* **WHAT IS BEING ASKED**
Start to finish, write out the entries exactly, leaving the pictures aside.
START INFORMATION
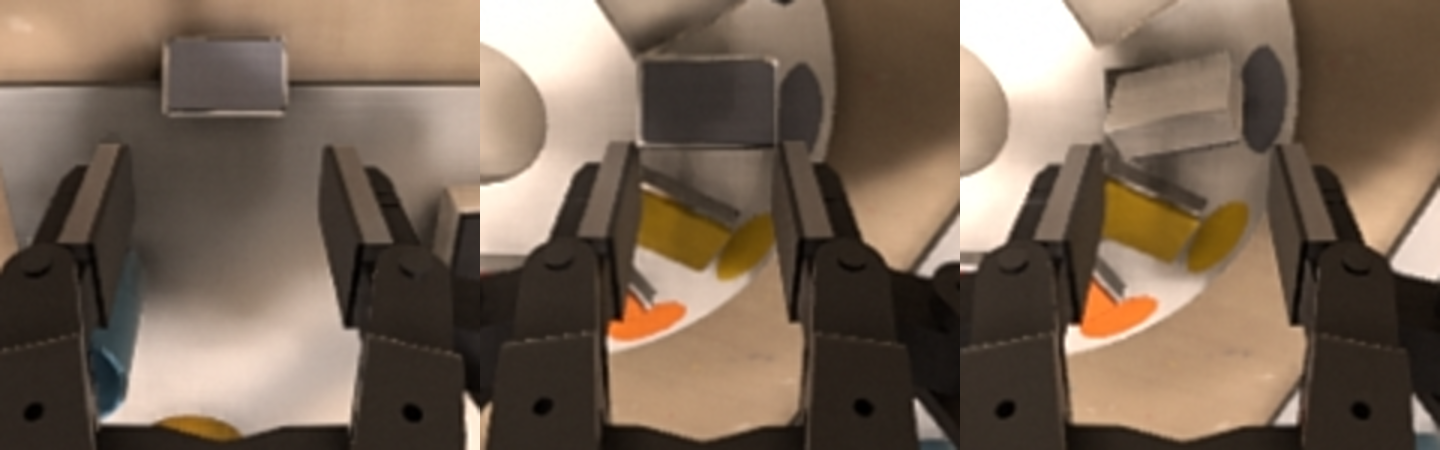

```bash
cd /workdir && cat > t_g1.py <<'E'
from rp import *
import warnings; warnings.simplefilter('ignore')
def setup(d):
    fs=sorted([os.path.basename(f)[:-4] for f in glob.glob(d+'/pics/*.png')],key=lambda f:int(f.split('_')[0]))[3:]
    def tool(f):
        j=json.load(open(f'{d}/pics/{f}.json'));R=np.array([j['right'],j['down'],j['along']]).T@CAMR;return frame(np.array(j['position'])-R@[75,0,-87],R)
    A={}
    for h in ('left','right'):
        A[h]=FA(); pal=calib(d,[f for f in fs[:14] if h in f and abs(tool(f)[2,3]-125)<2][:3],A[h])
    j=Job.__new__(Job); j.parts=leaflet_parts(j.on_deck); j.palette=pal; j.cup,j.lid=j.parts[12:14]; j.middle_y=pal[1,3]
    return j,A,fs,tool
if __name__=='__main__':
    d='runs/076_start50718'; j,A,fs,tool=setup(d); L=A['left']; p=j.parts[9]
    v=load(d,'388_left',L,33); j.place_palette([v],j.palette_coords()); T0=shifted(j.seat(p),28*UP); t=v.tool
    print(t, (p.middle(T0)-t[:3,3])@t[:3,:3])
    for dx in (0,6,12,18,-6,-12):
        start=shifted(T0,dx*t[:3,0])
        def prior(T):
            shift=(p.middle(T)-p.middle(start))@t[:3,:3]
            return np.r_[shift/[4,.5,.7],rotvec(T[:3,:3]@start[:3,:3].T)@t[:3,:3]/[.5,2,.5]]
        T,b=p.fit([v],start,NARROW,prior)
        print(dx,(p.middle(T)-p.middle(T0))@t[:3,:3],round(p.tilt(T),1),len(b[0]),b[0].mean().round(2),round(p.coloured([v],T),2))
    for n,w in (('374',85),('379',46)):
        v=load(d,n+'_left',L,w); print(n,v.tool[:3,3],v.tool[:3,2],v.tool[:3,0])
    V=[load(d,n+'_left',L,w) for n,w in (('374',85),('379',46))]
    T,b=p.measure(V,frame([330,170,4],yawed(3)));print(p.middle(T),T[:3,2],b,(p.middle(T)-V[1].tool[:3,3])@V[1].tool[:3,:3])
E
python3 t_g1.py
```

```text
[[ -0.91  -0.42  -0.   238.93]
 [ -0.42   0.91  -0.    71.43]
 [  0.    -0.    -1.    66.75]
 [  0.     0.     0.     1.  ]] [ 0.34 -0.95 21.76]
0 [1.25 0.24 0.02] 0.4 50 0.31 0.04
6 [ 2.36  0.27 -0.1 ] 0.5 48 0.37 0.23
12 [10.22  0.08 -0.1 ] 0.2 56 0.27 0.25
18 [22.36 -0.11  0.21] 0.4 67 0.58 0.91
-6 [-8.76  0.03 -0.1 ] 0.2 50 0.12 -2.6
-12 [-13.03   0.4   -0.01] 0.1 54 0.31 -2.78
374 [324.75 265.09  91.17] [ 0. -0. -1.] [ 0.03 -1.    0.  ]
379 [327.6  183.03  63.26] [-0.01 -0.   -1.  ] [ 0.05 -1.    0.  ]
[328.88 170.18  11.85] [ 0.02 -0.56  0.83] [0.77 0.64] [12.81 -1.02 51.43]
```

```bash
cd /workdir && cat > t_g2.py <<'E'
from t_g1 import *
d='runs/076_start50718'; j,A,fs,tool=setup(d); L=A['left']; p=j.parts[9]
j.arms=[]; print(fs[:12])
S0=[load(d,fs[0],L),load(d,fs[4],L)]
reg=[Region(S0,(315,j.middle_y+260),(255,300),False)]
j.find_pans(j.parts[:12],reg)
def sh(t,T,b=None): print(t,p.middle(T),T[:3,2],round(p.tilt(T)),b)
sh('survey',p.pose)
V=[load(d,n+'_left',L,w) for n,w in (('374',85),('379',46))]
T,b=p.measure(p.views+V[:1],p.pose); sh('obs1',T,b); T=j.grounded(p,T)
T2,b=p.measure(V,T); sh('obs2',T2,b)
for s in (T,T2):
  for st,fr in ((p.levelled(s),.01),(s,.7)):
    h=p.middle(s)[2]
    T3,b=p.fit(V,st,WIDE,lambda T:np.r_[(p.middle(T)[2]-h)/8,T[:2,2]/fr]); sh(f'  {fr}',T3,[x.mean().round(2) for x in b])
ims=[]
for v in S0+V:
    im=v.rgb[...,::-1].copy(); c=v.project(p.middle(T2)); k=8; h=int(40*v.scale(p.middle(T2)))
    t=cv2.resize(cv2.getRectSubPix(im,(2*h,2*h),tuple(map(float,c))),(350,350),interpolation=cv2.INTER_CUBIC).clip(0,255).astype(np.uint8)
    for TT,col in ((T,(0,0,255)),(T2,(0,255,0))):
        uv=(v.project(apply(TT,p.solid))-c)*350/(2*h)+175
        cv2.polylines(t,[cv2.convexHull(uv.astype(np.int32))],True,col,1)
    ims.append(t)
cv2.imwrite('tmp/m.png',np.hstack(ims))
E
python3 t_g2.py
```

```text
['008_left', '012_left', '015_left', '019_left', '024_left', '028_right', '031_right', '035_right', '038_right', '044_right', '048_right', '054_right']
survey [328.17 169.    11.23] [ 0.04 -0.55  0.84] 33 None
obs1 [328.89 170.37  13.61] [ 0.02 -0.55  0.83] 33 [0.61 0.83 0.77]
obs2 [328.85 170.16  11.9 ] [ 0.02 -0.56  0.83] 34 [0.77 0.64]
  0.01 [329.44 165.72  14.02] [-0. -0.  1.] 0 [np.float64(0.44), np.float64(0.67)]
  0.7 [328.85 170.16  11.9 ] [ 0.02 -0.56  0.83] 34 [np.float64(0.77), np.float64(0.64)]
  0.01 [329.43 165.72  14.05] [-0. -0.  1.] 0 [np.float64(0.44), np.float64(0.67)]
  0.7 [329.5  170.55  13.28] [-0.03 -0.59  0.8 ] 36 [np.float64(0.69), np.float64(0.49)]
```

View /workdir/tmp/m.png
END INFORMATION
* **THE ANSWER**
```bash
cd /workdir && cat > t_g1.py <<'E'
from rp import *
import warnings; warnings.simplefilter('ignore')
def setup(d):
    fs=sorted([os.path.basename(f)[:-4] for f in glob.glob(d+'/pics/*.png')],key=lambda f:int(f.split('_')[0]))[3:]
    def tool(f):
        j=json.load(open(f'{d}/pics/{f}.json'));R=np.array([j['right'],j['down'],j['along']]).T@CAMR;return frame(np.array(j['position'])-R@[75,0,-87],R)
    A={}
    for h in ('left','right'):
        A[h]=FA(); pal=calib(d,[f for f in fs[:14] if h in f and abs(tool(f)[2,3]-125)<2][:3],A[h])
    j=Job.__new__(Job); j.parts=leaflet_parts(j.on_deck); j.palette=pal; j.cup,j.lid=j.parts[12:14]; j.middle_y=pal[1,3]
    return j,A,fs,tool
if __name__=='__main__':
    d='runs/076_start50718'; j,A,fs,tool=setup(d); L=A['left']; p=j.parts[9]
    v=load(d,'388_left',L,33); j.place_palette([v],j.palette_coords()); T0=shifted(j.seat(p),28*UP); t=v.tool
    print(t, (p.middle(T0)-t[:3,3])@t[:3,:3])
    for dx in (0,6,12,18,-6,-12):
        start=shifted(T0,dx*t[:3,0])
        def prior(T):
            shift=(p.middle(T)-p.middle(start))@t[:3,:3]
            return np.r_[shift/[4,.5,.7],rotvec(T[:3,:3]@start[:3,:3].T)@t[:3,:3]/[.5,2,.5]]
        T,b=p.fit([v],start,NARROW,prior)
        print(dx,(p.middle(T)-p.middle(T0))@t[:3,:3],round(p.tilt(T),1),len(b[0]),b[0].mean().round(2),round(p.coloured([v],T),2))
    for n,w in (('374',85),('379',46)):
        v=load(d,n+'_left',L,w); print(n,v.tool[:3,3],v.tool[:3,2],v.tool[:3,0])
    V=[load(d,n+'_left',L,w) for n,w in (('374',85),('379',46))]
    T,b=p.measure(V,frame([330,170,4],yawed(3)));print(p.middle(T),T[:3,2],b,(p.middle(T)-V[1].tool[:3,3])@V[1].tool[:3,:3])
E
python3 t_g1.py
```

```text
[[ -0.91  -0.42  -0.   238.93]
 [ -0.42   0.91  -0.    71.43]
 [  0.    -0.    -1.    66.75]
 [  0.     0.     0.     1.  ]] [ 0.34 -0.95 21.76]
0 [1.25 0.24 0.02] 0.4 50 0.31 0.04
6 [ 2.36  0.27 -0.1 ] 0.5 48 0.37 0.23
12 [10.22  0.08 -0.1 ] 0.2 56 0.27 0.25
18 [22.36 -0.11  0.21] 0.4 67 0.58 0.91
-6 [-8.76  0.03 -0.1 ] 0.2 50 0.12 -2.6
-12 [-13.03   0.4   -0.01] 0.1 54 0.31 -2.78
374 [324.75 265.09  91.17] [ 0. -0. -1.] [ 0.03 -1.    0.  ]
379 [327.6  183.03  63.26] [-0.01 -0.   -1.  ] [ 0.05 -1.    0.  ]
[328.88 170.18  11.85] [ 0.02 -0.56  0.83] [0.77 0.64] [12.81 -1.02 51.43]
```

```bash
cd /workdir && cat > t_g2.py <<'E'
from t_g1 import *
d='runs/076_start50718'; j,A,fs,tool=setup(d); L=A['left']; p=j.parts[9]
j.arms=[]; print(fs[:12])
S0=[load(d,fs[0],L),load(d,fs[4],L)]
reg=[Region(S0,(315,j.middle_y+260),(255,300),False)]
j.find_pans(j.parts[:12],reg)
def sh(t,T,b=None): print(t,p.middle(T),T[:3,2],round(p.tilt(T)),b)
sh('survey',p.pose)
V=[load(d,n+'_left',L,w) for n,w in (('374',85),('379',46))]
T,b=p.measure(p.views+V[:1],p.pose); sh('obs1',T,b); T=j.grounded(p,T)
T2,b=p.measure(V,T); sh('obs2',T2,b)
for s in (T,T2):
  for st,fr in ((p.levelled(s),.01),(s,.7)):
    h=p.middle(s)[2]
    T3,b=p.fit(V,st,WIDE,lambda T:np.r_[(p.middle(T)[2]-h)/8,T[:2,2]/fr]); sh(f'  {fr}',T3,[x.mean().round(2) for x in b])
ims=[]
for v in S0+V:
    im=v.rgb[...,::-1].copy(); c=v.project(p.middle(T2)); k=8; h=int(40*v.scale(p.middle(T2)))
    t=cv2.resize(cv2.getRectSubPix(im,(2*h,2*h),tuple(map(float,c))),(350,350),interpolation=cv2.INTER_CUBIC).clip(0,255).astype(np.uint8)
    for TT,col in ((T,(0,0,255)),(T2,(0,255,0))):
        uv=(v.project(apply(TT,p.solid))-c)*350/(2*h)+175
        cv2.polylines(t,[cv2.convexHull(uv.astype(np.int32))],True,col,1)
    ims.append(t)
cv2.imwrite('tmp/m.png',np.hstack(ims))
E
python3 t_g2.py
```

```text
['008_left', '012_left', '015_left', '019_left', '024_left', '028_right', '031_right', '035_right', '038_right', '044_right', '048_right', '054_right']
survey [328.17 169.    11.23] [ 0.04 -0.55  0.84] 33 None
obs1 [328.89 170.37  13.61] [ 0.02 -0.55  0.83] 33 [0.61 0.83 0.77]
obs2 [328.85 170.16  11.9 ] [ 0.02 -0.56  0.83] 34 [0.77 0.64]
  0.01 [329.44 165.72  14.02] [-0. -0.  1.] 0 [np.float64(0.44), np.float64(0.67)]
  0.7 [328.85 170.16  11.9 ] [ 0.02 -0.56  0.83] 34 [np.float64(0.77), np.float64(0.64)]
  0.01 [329.43 165.72  14.05] [-0. -0.  1.] 0 [np.float64(0.44), np.float64(0.67)]
  0.7 [329.5  170.55  13.28] [-0.03 -0.59  0.8 ] 36 [np.float64(0.69), np.float64(0.49)]
```

View /workdir/tmp/m.png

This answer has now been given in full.